Это – обычная картина древнегреческого текста, если читать его с природными ударениями.

У подавляющего большинства читателей моих переводов, а в их числе есть и филологи-классики, этот размер не вызывает никаких возражений. Я получил всего лишь несколько критических замечаний. Я и сам начал чувствовать, что этот размер слишком свободен. Он прекрасно подойдёт для англоязычного читателя, но не для всякого русского, воспитанного на строгих размерах. Это заставило меня искать вариант более сдержанный.

Я принял решение отказаться от дактилических и гипердактилических окончаний, а также сделать цезуру немного более устойчивой. В данный момент я занимаюсь шлифовкой уже переведённых семи с половиной трагедий, чтобы придать им более строгую форму. Это и подводит нас к последнему из рассматриваемых размеров.

8. Шестистопный ямб со свободной цезурой и смесью мужских и женских окончаний.

У ямбического триметра и шестистопного ямба есть два общих свойства – они оба ямбы и оба содержат по шесть стоп. Это делает шестистопный ямб самым лучшим кандидатом из имеющихся в русской поэзии размеров.

Шестистопный ямб, чтобы он звучал естественно, должен иметь как мужские, так и женские окончания. Об этом уже говорилось раньше. Повторю, что это не только соответствует природе русского языка, но и придаёт строке необходимую гибкость для передачи еврипидовской драмы, в том числе стихомифии, где один персонаж может говорить мужскими окончаниями, а другой – женскими, что превосходно оттеняет оба голоса.

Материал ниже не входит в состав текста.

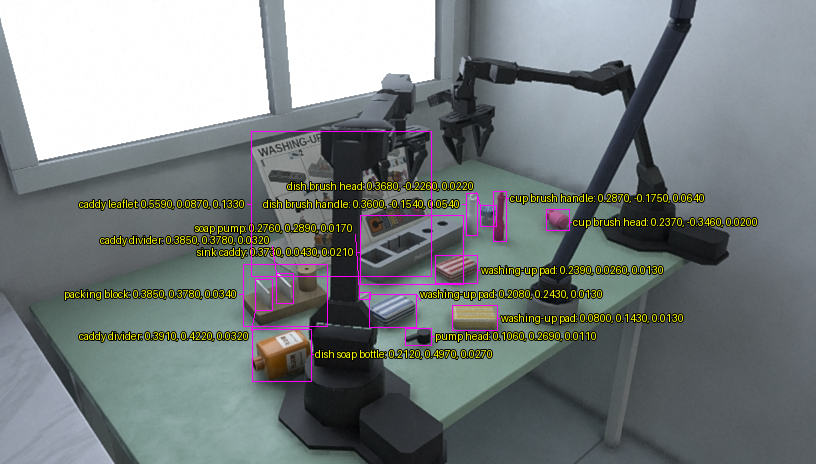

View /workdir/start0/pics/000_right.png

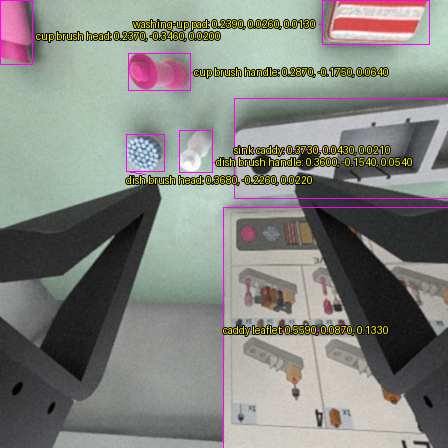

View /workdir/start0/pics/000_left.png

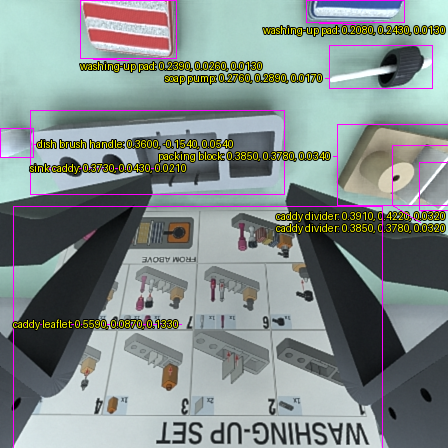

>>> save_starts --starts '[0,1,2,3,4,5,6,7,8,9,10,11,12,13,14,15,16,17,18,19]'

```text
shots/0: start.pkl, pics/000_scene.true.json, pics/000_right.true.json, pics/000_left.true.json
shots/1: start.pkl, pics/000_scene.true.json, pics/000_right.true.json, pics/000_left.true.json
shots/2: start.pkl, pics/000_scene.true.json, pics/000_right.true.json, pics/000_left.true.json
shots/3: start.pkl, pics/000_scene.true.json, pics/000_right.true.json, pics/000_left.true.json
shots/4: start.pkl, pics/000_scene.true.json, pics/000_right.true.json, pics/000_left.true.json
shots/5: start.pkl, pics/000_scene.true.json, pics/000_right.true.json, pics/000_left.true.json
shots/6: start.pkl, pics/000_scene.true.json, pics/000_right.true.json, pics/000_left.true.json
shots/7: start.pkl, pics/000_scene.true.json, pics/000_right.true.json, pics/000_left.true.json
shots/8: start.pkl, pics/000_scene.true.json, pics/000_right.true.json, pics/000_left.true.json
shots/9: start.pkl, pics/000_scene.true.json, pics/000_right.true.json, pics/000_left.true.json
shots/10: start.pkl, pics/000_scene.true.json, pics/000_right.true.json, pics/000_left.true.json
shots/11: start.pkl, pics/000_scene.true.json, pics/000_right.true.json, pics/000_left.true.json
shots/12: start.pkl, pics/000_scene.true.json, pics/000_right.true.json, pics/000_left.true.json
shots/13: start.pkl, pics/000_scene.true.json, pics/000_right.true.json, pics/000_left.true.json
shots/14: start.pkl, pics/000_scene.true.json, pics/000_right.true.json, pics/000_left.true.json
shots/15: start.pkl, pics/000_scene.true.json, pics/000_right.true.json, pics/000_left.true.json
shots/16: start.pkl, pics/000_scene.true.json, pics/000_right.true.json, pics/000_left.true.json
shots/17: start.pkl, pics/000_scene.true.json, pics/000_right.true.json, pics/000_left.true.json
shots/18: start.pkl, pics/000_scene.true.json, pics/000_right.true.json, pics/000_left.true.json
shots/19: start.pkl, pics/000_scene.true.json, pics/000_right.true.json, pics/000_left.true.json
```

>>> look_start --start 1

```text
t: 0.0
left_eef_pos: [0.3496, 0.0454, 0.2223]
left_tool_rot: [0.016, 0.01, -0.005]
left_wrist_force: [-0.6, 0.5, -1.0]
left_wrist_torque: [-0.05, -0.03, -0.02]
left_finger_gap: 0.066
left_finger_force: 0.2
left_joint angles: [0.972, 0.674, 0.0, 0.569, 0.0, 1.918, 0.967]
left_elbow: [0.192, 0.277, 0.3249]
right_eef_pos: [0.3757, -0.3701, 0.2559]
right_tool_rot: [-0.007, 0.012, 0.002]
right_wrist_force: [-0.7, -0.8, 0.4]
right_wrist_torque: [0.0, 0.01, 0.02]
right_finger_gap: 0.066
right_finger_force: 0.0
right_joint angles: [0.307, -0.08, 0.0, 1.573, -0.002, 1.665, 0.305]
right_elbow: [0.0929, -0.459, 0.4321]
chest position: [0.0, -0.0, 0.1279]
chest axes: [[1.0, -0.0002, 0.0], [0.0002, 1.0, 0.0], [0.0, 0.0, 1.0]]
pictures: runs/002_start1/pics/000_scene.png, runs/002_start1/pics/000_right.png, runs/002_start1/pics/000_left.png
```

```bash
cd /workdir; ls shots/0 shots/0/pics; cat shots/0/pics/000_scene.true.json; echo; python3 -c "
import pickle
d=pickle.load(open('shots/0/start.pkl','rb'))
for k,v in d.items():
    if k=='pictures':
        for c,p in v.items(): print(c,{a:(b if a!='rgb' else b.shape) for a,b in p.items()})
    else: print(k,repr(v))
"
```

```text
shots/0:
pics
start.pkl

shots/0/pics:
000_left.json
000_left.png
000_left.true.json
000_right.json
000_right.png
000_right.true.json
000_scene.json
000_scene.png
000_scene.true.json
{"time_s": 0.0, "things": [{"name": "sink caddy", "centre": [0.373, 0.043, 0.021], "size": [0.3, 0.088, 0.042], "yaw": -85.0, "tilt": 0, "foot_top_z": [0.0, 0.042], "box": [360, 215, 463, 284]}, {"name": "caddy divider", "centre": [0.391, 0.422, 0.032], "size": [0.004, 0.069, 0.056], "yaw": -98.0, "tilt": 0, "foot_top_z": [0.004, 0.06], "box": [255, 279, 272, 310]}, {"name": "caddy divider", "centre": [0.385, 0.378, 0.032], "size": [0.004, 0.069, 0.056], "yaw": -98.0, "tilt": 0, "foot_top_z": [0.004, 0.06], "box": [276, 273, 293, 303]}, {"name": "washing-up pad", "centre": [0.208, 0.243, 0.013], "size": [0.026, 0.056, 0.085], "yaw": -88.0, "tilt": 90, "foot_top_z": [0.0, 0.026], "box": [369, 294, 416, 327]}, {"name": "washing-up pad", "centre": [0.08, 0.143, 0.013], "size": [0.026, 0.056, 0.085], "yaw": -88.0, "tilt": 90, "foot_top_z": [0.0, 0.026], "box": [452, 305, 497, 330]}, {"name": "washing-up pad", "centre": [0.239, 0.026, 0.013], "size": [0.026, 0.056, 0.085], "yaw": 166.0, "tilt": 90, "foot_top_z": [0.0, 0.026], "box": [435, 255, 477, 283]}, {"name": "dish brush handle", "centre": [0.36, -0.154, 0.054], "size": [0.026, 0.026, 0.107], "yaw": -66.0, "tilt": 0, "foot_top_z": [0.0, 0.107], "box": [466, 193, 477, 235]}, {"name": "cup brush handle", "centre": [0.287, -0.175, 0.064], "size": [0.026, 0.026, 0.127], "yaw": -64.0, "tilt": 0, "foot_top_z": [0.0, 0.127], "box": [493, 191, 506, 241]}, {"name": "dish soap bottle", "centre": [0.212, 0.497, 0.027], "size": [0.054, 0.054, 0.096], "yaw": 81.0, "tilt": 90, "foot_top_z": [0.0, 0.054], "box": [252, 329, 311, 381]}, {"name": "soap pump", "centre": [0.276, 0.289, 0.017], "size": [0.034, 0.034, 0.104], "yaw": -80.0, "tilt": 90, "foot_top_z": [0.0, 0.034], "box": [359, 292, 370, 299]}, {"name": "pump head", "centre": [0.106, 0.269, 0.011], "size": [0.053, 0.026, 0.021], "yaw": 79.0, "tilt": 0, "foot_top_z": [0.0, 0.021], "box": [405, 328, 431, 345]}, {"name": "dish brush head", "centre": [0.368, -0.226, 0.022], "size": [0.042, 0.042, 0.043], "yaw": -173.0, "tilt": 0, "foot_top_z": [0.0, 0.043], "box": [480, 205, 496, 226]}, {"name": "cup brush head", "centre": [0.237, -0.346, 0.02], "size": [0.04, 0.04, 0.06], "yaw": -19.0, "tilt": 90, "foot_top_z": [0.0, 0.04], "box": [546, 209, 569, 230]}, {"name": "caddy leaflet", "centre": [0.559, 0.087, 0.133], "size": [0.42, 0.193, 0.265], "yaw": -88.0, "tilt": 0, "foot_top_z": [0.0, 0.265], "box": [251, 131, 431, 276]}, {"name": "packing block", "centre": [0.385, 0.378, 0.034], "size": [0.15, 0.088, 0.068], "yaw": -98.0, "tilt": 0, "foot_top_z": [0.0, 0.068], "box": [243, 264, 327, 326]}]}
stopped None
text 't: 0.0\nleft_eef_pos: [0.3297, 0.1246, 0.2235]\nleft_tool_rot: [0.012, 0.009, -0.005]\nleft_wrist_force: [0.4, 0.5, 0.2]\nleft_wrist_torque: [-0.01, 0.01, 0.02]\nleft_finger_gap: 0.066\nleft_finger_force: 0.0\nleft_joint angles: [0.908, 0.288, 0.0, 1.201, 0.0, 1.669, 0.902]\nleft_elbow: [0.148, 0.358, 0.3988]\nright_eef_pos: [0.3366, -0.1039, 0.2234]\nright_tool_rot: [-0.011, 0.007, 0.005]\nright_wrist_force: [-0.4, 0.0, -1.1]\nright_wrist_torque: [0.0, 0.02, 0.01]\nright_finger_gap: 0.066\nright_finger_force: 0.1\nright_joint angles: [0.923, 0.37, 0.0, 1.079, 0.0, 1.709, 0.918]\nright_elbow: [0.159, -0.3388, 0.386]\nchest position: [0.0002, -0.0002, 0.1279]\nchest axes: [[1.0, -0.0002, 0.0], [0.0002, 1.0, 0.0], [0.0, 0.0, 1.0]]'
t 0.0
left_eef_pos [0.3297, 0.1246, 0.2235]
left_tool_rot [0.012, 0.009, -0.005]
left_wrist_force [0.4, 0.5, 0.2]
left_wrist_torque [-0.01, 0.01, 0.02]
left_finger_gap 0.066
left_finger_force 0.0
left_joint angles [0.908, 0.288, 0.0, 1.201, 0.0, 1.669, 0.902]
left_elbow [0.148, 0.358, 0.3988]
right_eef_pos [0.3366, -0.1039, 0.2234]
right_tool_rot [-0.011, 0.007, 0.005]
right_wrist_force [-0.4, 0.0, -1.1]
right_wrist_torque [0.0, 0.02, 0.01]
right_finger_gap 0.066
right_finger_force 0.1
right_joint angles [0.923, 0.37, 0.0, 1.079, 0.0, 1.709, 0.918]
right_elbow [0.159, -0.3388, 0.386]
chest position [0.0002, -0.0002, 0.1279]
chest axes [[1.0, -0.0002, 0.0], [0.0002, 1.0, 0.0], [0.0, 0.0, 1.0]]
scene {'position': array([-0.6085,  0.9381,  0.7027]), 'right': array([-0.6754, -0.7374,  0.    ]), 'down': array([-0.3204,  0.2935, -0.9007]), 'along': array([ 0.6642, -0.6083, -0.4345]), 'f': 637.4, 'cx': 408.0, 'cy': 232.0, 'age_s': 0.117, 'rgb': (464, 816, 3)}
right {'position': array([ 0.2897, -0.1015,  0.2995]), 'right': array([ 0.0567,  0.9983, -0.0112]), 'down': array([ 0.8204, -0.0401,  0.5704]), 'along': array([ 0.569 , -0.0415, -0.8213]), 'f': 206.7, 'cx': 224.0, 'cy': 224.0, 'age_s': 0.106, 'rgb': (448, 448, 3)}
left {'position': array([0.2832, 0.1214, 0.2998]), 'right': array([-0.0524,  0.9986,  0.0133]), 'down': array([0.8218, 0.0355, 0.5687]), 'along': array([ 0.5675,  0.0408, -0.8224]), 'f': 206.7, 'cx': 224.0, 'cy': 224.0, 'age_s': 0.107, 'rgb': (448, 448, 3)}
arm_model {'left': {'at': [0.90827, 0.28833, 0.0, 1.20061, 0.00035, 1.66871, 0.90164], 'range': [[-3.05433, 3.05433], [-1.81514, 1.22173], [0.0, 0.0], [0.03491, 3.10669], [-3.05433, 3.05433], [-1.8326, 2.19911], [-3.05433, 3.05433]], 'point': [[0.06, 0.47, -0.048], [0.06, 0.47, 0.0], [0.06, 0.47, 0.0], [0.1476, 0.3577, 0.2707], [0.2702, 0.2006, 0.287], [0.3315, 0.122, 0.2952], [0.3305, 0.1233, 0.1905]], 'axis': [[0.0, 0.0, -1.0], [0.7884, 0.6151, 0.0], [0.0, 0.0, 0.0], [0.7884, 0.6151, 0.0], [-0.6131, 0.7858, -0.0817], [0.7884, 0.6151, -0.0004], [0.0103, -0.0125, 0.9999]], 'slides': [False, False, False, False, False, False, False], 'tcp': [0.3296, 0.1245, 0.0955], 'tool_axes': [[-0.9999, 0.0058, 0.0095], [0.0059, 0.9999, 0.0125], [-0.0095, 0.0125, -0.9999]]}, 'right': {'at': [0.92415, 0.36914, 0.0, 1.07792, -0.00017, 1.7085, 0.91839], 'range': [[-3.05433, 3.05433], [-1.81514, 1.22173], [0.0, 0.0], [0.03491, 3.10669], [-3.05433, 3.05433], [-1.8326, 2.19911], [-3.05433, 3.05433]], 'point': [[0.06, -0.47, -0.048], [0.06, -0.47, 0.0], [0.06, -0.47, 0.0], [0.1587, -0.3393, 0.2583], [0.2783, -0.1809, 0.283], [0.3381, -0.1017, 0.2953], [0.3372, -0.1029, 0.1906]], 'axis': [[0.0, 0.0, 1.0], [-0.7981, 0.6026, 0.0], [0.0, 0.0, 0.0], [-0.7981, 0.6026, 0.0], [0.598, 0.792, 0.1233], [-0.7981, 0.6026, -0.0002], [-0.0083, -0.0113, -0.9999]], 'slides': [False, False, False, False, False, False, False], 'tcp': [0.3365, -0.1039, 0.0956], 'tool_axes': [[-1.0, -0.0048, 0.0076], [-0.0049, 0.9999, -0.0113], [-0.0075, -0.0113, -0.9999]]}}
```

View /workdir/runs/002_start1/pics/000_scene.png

К сожалению, у шестистопного ямба есть одна сложность – цезура. Это уже длинный размер, и поэтому возникает необходимость деления строки на две части. В русской поэзии под влиянием французов и немцев сложилось и укрепилось определённое представление о том, каким шестистопный ямб должен быть. В восемнадцатом веке это был размер трагедий классицизма, выспреннего стиля, декламаций. Шестистопный ямб, а также александрийский стих, должны были строго делиться цезурой напополам, с желательным окончанием на ней фразы или предложения. Тредиаковский ругал Сумарокова за то, что тот пользовался дактилическим окончанием перед цезурой, настаивая только на мужском. Сумароков отмахивался от Тредиаковского и ничего не исправлял. С его лёгкой руки у нас и закрепилась строгая цезура после третьей стопы, но с возможностью применения перед ней либо мужского, либо дактилического окончания. Это, конечно, делало размер более пластичным, в отличие от слишком жёсткой модели Тредиаковского. На этом моменте интересно остановиться. Принципиально говоря, прав был Тредиаковский, а победил Сумароков, заявивший, что русские слова, в отличие от немецких, имеют гораздо большее количество женских окончаний. Итак, уже в эпоху академий было допущено отступление от строгих правил в угоду природе русского языка. Вот типичные окончания перед цезурой у Пушкина:

И пробуждается // поэзия во мне:                        (дактилическое)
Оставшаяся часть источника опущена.